The IP Polyethylene Acetabular Cup is a cemented acetabular cup made of UHMWPE. The direct stability of the cup in the cement coating permits rapid postoperative mobilization of the patient. This, in turn, means shorter recovery times and shorter hospitalization for the patient.1
LINK has decades of experience in the use of UHMWPE, and this was particularly valuable in the design of the cemented acetabular cups. The high quality of the polyethylene demonstrably minimizes abrasion suffered by the components, and thereby reduces the risk of osteolysis. Consequently, the incidence of component loosening is very low. 2, 3, 6, 7
In addition to the material properties, the external shape of the acetabular cups helps to prevent loosening. Radial notches in the surface create a high degree of cement contact and allow air to escape when the implant is pressed into the cement bed.4 Furthermore, spacers on the rear surface of the acetabular cup permit a uniform cement coating. This surface design increases the stability of the cup in the acetabulum, thereby largely eliminating the risk of loosening.8
Another feature of the cemented polyethylene acetabular cups is the high cup rim, which projects beyond the spherical shape. This gives the patient a wider range of mobility because the neck of the prosthesis strikes the cup rim later5. In combination with the Lubinus SP II Stem, this system offers an outstanding, anatomically adapted cemented hip implant.

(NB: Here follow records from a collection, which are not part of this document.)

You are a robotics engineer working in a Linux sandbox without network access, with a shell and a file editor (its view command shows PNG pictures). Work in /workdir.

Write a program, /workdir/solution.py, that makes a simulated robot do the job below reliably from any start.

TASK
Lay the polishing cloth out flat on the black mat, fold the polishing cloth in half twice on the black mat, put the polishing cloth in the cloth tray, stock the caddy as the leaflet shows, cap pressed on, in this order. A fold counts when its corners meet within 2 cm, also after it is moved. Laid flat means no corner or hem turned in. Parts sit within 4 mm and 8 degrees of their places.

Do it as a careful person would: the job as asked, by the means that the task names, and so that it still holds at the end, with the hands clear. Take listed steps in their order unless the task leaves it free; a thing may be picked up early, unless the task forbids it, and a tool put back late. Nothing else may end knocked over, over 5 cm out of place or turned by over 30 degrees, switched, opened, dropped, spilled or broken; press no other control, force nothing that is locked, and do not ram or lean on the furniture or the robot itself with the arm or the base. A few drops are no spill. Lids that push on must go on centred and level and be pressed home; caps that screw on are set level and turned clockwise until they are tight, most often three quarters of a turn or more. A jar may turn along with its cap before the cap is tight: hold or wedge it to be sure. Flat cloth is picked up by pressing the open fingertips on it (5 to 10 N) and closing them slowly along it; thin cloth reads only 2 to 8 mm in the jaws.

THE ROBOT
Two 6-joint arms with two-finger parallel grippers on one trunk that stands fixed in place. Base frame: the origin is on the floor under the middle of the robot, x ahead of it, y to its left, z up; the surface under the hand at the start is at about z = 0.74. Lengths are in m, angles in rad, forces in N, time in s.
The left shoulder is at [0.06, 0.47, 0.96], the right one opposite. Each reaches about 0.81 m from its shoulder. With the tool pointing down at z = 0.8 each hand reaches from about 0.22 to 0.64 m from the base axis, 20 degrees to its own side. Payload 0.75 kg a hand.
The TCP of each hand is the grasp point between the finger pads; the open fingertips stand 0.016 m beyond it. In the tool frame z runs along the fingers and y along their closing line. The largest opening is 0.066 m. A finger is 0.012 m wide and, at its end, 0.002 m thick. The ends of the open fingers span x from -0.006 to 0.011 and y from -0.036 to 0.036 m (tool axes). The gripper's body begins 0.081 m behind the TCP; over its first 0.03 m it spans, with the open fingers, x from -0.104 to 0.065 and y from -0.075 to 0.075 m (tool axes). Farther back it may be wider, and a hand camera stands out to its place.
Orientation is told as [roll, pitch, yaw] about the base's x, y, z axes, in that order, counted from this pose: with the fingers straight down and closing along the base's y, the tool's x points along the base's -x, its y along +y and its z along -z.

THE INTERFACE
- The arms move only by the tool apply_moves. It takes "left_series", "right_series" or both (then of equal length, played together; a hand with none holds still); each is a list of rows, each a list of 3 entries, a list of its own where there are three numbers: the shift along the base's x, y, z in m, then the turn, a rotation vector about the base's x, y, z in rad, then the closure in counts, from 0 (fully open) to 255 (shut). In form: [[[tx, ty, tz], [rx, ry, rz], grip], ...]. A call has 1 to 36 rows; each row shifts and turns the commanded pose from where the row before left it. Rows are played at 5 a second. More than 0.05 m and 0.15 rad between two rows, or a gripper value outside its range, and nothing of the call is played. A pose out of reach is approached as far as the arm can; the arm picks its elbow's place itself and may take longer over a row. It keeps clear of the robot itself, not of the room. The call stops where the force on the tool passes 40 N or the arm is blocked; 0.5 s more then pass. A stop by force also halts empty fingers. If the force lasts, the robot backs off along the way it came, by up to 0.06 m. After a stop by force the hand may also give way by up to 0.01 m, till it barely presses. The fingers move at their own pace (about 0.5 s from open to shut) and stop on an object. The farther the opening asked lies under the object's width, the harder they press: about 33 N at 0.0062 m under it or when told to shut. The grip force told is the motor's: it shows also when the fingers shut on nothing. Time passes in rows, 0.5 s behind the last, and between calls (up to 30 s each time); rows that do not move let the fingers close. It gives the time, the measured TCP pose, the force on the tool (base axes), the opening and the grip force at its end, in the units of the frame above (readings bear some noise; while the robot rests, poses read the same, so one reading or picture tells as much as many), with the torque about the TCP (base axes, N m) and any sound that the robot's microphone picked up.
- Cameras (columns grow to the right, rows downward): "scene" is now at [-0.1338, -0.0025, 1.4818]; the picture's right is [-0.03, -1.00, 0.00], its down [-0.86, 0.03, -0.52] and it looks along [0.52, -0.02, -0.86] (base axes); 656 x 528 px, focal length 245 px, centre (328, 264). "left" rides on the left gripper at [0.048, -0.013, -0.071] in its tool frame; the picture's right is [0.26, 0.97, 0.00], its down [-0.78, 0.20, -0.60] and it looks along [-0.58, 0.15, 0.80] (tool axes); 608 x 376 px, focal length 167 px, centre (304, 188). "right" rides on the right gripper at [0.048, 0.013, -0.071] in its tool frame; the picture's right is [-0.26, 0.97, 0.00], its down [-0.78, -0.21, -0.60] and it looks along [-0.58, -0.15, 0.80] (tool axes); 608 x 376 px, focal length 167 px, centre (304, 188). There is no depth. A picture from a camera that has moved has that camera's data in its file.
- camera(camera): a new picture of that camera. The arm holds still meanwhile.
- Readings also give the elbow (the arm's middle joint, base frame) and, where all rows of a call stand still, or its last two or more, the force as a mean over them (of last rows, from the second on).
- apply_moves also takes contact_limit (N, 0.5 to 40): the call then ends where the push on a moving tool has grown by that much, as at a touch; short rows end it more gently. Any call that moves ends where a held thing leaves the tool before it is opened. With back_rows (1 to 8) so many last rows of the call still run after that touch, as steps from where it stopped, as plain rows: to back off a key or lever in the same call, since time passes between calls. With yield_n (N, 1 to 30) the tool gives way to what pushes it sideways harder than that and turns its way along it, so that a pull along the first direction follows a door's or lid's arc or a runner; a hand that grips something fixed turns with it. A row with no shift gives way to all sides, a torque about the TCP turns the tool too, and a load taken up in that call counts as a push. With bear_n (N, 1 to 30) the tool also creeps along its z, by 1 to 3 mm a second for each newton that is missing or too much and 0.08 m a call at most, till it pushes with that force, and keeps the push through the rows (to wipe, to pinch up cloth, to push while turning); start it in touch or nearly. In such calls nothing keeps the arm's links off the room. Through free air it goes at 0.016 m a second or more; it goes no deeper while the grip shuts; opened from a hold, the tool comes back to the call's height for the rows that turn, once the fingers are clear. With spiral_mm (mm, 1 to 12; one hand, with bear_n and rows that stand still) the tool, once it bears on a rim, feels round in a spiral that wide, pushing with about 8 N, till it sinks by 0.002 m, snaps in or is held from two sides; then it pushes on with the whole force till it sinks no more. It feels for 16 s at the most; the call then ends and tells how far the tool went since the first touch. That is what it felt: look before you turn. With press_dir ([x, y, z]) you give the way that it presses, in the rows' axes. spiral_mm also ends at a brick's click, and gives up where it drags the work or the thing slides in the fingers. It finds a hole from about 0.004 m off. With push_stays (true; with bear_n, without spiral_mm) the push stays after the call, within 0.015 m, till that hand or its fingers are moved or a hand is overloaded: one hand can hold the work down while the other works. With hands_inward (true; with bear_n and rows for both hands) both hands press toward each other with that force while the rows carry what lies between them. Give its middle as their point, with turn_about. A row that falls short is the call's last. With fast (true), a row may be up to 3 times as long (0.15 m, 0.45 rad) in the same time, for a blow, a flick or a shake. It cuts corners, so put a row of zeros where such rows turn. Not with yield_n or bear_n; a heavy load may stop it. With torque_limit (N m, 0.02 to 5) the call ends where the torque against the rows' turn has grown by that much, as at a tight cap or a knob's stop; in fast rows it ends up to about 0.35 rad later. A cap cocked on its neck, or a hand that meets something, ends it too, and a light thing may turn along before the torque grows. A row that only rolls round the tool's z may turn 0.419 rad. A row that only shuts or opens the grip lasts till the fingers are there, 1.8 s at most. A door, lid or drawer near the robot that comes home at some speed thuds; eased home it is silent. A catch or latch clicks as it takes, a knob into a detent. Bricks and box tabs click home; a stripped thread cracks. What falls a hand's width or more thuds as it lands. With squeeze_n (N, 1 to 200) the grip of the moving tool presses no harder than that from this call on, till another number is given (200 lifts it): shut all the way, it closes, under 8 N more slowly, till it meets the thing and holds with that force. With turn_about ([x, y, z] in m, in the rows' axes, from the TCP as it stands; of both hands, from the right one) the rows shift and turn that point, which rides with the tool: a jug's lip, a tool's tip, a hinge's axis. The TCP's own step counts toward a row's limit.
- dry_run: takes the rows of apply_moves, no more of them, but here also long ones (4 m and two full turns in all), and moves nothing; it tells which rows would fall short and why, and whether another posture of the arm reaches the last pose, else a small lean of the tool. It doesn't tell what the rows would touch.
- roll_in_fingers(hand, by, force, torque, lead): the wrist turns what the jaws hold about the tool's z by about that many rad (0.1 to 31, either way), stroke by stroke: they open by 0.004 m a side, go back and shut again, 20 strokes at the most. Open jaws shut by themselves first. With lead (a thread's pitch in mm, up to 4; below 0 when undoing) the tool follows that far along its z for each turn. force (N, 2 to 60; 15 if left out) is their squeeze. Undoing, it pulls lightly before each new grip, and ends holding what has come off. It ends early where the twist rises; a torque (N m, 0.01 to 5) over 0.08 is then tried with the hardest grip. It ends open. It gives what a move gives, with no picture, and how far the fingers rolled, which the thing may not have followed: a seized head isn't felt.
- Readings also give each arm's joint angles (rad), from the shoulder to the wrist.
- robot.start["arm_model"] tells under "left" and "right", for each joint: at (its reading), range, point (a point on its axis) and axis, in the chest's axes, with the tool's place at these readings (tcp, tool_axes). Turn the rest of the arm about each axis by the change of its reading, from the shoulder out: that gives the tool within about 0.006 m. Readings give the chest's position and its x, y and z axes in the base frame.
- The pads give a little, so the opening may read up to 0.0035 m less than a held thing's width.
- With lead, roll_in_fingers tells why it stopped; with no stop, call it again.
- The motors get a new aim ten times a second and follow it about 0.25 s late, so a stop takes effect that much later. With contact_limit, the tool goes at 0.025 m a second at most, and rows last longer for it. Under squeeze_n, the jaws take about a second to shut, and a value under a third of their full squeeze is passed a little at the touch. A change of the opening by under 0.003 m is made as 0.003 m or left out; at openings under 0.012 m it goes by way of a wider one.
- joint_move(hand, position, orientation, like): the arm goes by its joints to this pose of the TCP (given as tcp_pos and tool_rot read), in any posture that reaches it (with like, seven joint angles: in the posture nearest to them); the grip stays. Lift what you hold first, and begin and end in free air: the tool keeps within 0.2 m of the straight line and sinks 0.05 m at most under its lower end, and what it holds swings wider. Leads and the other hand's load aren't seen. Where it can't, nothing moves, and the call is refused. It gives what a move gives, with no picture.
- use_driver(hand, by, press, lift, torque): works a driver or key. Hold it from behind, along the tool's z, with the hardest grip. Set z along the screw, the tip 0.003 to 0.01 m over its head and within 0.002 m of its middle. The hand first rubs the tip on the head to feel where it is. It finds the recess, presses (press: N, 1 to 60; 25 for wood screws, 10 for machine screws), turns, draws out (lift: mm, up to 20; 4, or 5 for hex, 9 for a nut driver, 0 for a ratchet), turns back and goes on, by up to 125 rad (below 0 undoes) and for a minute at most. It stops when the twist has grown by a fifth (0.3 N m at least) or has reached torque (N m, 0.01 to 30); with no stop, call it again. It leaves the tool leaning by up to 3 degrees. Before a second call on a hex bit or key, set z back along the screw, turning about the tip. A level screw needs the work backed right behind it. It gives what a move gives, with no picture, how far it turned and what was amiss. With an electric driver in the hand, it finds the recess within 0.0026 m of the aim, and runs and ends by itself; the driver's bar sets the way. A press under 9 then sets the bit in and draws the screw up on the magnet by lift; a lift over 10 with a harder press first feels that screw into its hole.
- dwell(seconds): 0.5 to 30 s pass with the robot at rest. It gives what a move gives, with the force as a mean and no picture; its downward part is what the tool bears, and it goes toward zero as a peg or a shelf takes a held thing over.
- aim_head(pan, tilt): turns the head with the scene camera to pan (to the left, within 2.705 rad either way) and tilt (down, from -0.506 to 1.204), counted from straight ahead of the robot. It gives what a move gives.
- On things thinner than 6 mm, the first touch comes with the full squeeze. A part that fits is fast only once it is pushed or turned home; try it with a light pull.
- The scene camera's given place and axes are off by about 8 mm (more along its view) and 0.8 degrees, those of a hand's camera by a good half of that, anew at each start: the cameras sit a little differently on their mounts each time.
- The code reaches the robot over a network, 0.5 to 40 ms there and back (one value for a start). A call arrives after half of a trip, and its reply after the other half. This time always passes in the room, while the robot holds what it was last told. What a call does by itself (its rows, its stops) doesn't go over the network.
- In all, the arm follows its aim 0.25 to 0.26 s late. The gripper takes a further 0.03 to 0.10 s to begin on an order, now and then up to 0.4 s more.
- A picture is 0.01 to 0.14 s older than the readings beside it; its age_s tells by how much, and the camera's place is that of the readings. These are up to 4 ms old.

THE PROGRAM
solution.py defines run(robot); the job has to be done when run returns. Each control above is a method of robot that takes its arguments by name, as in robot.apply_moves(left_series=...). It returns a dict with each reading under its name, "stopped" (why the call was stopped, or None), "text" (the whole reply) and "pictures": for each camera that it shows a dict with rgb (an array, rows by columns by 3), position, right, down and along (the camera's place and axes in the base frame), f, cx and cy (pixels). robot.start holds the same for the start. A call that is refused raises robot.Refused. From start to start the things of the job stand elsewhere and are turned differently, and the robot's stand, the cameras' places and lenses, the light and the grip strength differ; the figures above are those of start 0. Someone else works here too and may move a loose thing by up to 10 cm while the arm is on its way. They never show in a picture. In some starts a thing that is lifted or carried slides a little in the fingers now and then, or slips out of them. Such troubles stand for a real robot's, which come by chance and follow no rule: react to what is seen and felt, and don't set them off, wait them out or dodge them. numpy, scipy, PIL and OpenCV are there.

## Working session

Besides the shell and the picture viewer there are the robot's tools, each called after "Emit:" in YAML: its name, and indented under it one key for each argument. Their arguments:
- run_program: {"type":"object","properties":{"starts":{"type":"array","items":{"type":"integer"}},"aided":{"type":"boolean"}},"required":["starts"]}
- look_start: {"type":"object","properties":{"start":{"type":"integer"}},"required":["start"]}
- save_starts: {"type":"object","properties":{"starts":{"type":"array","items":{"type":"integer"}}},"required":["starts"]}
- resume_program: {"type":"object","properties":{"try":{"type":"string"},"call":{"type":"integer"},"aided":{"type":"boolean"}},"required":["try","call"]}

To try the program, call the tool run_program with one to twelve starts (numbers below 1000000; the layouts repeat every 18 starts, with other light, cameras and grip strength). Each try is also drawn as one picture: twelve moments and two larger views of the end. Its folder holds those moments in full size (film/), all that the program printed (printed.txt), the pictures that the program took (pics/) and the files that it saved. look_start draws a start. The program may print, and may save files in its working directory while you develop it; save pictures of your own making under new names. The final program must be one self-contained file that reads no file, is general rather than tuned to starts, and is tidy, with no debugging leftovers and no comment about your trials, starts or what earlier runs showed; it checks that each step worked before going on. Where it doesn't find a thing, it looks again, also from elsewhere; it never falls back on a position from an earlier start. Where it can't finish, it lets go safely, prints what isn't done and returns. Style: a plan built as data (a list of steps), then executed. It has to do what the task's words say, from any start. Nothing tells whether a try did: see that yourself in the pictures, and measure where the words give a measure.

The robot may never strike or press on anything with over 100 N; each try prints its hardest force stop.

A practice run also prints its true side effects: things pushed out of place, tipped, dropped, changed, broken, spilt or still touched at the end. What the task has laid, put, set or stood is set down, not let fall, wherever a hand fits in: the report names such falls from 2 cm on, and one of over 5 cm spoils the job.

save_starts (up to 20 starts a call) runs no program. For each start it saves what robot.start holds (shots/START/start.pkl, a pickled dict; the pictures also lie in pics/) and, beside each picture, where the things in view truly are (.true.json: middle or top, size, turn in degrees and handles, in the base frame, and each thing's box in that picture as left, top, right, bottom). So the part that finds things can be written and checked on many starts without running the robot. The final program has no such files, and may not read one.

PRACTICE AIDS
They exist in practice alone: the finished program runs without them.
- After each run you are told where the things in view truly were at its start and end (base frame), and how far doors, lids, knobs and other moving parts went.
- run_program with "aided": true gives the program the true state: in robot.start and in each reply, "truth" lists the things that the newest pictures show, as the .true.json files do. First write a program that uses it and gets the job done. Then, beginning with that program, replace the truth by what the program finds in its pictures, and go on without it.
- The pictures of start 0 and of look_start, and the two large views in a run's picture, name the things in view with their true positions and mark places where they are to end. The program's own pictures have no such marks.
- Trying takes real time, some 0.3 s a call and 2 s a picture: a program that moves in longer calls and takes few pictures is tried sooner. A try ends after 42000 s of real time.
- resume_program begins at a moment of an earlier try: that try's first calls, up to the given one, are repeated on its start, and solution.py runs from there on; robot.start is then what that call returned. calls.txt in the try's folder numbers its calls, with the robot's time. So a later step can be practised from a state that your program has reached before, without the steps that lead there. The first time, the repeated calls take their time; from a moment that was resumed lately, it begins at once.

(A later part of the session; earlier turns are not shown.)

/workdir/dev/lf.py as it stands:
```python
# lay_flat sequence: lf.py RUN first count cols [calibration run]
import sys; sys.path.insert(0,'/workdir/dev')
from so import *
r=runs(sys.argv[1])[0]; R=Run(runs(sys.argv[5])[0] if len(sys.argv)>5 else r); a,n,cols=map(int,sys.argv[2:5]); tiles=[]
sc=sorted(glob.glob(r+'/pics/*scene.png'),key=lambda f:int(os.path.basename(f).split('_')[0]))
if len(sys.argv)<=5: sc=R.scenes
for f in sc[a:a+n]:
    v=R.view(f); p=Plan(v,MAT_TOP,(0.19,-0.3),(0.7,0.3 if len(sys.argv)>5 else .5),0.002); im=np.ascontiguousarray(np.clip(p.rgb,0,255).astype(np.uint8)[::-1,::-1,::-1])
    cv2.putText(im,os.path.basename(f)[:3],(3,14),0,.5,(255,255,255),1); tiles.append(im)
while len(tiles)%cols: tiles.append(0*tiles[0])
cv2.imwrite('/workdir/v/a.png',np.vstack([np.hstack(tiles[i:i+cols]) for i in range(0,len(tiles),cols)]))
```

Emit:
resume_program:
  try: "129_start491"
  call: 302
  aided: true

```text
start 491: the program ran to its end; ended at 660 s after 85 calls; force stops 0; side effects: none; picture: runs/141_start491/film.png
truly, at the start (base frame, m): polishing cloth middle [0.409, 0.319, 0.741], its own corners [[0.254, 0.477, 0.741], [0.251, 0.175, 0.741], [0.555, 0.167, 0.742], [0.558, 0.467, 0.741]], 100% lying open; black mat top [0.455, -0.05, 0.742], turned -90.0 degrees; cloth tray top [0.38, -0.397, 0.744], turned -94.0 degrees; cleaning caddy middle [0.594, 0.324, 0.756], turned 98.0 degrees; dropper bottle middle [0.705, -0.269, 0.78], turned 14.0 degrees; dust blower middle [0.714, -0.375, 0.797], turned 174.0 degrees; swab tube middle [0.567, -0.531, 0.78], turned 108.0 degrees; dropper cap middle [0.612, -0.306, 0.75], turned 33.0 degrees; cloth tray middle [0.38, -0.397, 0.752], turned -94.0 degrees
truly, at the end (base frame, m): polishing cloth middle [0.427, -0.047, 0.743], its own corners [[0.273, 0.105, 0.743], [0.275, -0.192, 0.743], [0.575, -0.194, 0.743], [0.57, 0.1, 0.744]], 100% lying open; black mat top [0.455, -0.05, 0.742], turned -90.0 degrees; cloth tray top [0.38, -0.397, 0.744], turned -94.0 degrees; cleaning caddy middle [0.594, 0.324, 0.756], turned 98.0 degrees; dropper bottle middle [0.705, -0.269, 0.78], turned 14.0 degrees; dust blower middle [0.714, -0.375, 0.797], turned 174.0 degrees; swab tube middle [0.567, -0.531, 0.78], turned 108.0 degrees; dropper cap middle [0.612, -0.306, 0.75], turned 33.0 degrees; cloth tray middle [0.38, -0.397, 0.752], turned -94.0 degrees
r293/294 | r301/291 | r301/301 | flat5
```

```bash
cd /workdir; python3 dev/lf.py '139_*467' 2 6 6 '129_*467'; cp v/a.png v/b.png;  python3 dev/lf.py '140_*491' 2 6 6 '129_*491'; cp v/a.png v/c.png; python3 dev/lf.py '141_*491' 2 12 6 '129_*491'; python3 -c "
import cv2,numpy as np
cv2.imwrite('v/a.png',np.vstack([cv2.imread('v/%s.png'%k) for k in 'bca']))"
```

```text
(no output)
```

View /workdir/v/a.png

The MP Reconstruction System gives the surgeon the intraoperative flexibility and certainty1 that is essential for a successful revision procedure with pronounced bone loss. The system’s unique design has produced outstanding outcomes for decades.2, 3, 4
With just three instrument trays, the MP System enables a simple and fast surgery and a smooth process in five steps. The modular system gives the surgeon a high degree of flexibility in terms of adapting leg length, offset, and anteversion, independently of the distal cementless anchoring of the stem. This permits a quick and uncomplicated intraoperative response to the individual anatomy and defect.5
The stems in all six lengths have a 3° angulation, which facilitates following the anatomical curvature of the femur. The 2° tapered stem with peripheral longitudinal ribs gives outstanding stability in the femur, even with large proximal defects.2
The PowerLock toothed connection allows the stem length to be adjusted intraoperatively by means of spacers in 10 mm increments up to 30 mm for revision arthroplasties. The absence of a taper connection means that the stem length and also the anteversion and offset can be adjusted retrospectively without endangering the distal fixation of the stem.